Николай Платонович Огарев (1813 – 1877), известный друг и соратник Герцена, относится к группе писателей «мировой скорби». Подобно Лермонтову, и он испытал на себе гнет русской действительности.

Николай Огарев

Николай Огарев в молодости

 

В стихотворении «Друзьям» Огарев восклицает:

 

Мы в жизнь вошли с прекрасным упованьем.
Мы в жизнь вошли с неробкою душой.
С желаньем истины, добра желаньем...

 

Поэт говорит далее, что, окрыленный такой верой, он встал в ряды бойцов и, вместе с другими, не щадил «юных сил» –

 

Но мы вокруг не встретили участья,
И лучшие надежды и мечты,
Как листья средь осеннего ненастья,
Попадали и сухи, и желты!..

 

 

 

Ослабели бойцы, растеряли свои силы и – «на кладбище стали похожи»: «мы много чувств и образов и дум в душе глубоко погребли», – восклицает он.
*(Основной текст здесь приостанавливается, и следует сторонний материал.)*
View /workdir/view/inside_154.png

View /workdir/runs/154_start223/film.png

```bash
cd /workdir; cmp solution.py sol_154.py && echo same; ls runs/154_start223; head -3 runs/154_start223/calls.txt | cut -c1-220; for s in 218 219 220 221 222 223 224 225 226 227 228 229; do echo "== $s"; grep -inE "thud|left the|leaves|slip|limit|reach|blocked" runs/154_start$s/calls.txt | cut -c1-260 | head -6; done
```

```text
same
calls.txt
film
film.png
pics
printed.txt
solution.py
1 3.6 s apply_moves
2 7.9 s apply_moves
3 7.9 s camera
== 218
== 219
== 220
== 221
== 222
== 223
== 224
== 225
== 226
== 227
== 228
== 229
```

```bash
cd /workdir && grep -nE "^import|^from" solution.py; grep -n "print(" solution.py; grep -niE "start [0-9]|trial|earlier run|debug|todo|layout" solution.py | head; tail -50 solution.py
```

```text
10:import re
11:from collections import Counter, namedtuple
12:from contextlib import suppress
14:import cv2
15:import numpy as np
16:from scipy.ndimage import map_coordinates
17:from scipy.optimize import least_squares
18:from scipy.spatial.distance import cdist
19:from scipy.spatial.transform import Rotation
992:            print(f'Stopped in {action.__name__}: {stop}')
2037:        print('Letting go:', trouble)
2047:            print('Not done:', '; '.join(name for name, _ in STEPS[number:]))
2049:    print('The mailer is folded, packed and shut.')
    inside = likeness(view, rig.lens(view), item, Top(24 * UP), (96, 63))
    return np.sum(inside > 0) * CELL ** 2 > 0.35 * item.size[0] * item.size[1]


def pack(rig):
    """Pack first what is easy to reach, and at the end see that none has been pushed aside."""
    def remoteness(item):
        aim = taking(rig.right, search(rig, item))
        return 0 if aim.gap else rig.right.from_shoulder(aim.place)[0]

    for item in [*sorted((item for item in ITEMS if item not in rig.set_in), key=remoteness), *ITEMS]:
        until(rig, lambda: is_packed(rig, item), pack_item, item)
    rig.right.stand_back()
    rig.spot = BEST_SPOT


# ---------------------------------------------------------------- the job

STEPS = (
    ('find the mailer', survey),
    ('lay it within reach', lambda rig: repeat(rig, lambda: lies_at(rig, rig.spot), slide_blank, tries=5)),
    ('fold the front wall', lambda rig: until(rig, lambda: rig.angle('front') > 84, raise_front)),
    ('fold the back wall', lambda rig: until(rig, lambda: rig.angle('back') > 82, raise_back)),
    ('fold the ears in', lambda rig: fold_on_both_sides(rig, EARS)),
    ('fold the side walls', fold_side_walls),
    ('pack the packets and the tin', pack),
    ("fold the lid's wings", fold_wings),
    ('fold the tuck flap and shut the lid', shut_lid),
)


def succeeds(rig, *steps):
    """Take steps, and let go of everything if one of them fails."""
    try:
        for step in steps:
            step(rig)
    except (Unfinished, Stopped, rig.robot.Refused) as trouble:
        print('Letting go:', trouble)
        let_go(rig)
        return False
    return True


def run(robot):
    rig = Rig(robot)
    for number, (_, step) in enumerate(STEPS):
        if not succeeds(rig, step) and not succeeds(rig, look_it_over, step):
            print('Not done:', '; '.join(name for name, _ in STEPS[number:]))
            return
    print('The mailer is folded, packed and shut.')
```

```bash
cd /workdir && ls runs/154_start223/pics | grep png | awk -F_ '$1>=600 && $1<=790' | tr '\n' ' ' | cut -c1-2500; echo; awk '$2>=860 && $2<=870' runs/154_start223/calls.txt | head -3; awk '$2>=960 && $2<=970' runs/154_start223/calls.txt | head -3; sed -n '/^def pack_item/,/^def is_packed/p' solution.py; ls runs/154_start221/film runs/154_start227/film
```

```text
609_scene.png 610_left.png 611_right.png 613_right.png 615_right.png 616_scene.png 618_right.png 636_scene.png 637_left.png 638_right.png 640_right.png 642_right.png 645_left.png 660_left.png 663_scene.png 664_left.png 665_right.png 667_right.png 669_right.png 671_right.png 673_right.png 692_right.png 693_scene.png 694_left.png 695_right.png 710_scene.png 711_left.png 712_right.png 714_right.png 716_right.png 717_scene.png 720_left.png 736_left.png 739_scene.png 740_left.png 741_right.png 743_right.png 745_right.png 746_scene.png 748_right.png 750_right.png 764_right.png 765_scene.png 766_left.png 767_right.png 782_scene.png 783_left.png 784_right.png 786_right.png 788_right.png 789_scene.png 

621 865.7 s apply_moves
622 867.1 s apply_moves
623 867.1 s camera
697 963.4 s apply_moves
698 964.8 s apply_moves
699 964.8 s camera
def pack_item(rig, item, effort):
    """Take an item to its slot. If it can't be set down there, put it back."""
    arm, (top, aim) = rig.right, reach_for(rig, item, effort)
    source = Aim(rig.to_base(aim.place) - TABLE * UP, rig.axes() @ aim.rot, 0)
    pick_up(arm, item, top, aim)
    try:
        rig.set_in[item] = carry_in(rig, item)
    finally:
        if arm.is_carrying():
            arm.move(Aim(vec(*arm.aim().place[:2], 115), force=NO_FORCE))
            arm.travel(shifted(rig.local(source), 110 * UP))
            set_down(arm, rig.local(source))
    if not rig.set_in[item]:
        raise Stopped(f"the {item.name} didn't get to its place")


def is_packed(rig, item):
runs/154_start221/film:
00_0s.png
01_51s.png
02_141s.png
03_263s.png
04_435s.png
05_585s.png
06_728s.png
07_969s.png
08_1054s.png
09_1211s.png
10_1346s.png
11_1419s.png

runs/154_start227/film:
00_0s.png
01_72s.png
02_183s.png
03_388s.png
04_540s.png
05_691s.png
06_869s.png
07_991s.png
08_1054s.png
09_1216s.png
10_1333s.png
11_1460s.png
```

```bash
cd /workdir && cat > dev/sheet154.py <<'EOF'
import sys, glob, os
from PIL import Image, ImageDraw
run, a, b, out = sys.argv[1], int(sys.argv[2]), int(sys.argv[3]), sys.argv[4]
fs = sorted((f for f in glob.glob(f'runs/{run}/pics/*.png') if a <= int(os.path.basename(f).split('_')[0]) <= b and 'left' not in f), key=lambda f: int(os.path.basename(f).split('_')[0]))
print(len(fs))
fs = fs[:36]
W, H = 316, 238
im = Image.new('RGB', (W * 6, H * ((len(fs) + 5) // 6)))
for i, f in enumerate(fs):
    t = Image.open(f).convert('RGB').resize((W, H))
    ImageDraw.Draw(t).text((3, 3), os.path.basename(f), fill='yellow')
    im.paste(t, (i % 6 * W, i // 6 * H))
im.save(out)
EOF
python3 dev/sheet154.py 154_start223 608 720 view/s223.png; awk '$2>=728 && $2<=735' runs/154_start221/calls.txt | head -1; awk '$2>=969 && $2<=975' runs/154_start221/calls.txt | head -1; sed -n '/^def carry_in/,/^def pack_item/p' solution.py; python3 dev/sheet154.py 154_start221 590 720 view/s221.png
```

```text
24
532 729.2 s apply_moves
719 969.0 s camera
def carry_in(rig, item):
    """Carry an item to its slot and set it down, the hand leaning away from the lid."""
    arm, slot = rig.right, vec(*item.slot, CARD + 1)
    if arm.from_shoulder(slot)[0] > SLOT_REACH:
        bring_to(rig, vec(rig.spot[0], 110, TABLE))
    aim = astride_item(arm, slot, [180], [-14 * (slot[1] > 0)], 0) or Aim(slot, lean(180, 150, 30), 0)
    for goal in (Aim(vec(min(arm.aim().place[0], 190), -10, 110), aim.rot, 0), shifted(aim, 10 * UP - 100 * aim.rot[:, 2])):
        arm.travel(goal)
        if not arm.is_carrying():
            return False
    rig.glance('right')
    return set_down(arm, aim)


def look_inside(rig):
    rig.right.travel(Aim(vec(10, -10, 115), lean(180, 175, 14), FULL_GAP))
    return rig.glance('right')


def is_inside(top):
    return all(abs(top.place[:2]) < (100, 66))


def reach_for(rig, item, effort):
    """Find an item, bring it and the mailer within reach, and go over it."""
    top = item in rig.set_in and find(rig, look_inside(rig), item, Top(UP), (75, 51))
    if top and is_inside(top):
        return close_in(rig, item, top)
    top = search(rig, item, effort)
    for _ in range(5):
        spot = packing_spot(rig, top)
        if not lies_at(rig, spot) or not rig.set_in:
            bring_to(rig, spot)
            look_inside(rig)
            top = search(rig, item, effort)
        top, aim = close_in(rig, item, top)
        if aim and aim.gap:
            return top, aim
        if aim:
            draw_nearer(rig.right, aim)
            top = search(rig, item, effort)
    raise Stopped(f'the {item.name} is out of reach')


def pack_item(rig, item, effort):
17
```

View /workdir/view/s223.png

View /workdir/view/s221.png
Лермонтов вынес из борьбы ожесточение и ненависть, – Огарев же стал проповедовать «смирение»:

 

Упрек ли небу скажет дерзкий ум?
К чему упрек?.. Смиренье в душу вложим
И в ней затворимся – без желчи, если можем...

 

Если от «желчи» Огареву удалось спастись, то «скуку жизни» победить он не смог:

 

…скука страшная лежит на дне души,
Как тайный ход судьбы свершается в тиши,
И веет мне от жизни привиденьем.

 

Жизнь внушала ему страх потому, что бессмысленной и беспомощной казалась ему жизнь человека («Fatum»). В стихотворении «Характер» Огарев рисует, очевидно, себя, – и в чертах этого «скорбника» мы узнаем и Лермонтова, и его Печорина:

 

Ребенком он упрям был и резов
И гордо так его смотрели глазки, –
Лишь матери его смиряли ласки
Но не внимал он звуку грозных слов.
Про витязей бесстрашных слушать сказки
Любил в тиши он зимних вечеров,
Любил безбрежие степи раздольной,
Следил полет далекий птицы вольной.
Провел он буйно юные года –
Его везде пустым повесой звали,
Но жажды дел они в нем не узнали,
Да воли сильной, в мире никогда
Простора не имевшей... Дни бежали,
Жизнь тратилась без цели, без труда;
Кипела кровь бесплодно... Он был молод,
А в душу стал закрадываться холод.
Влюблен он был и разлюбил; потом
Любил, бросал, но – слабых душ мученья –
Не знал раскаянья и сожаленья!
Он рано поседел. В лице худом
Явилась бледность. Дерзкое презренье
Одно осталось в взоре огневом;
И речь его, сквозь уст едва раскрытых,
Была полна насмешек ядовитых.

 

«Примириться» с жизнью, подобно Пушкину, Огарев не мог – он предпочел «смириться», затаив в своем отравленном сердце «горести, заботы, треволнения». Как Лермонтова, так и его любовь не утешает; он уверен в её недолговечности, – такова судьба всего на земле.

 

 

Подобно тому, как у Лермонтова, и у Огарева несовершенство действительности не связывалось с какими-нибудь определенными случайными историческими причинами, – оно вытекало из его пессимистической веры в несовершенство человека, из убеждения в том, что все несовершенно вообще. Как Лермонтов, он чувствует себя в темнице, чувствует скованным, – так как человеческое ничтожество мешает титаническим порывам его души размахнуться широко и свободно… Половинчатое счастье его не утешает, а полного на земле нет:

 

Аккорд нам полный, господа,
Звучать не будет никогда!

 

В этом отношении Огарев даже несчастнее Лермонтова, который все-таки верил в существование «иного мира»! К тому же Лермонтов отдыхал на лоне «природы», или в общении с Богом, или с «простыми» людьми... Все это чуждо скорбной душе Огарева. Оттого он боится смерти, хотя не любит жизни.

 

Мне мысль о смерти тяжела!
Не то, чтоб жизнь была мила;
Жить скучно, – горе да сомненье,
Беда извне, внутри мученье, –
Да вот, когда воображу,
Что мертвый я в гробу лежу,
Что крышкою его накрыли,
И в крышку гвозди вколотили,
Да и засыпали землей! –
Душе обидно так и больно.
И тело дрожь берет невольно!

 

Рационалистические веяния времени истребили в Огареве не только первобытные верования, но и всякую возможность признания непостижимого в мире... Он попал в ту полосу развития европейской мысли, когда резкая критика устаревших форм мистического чувства не щадила самого их содержания и самоуверенно иссушивала до дна все источники «философского» мистицизма».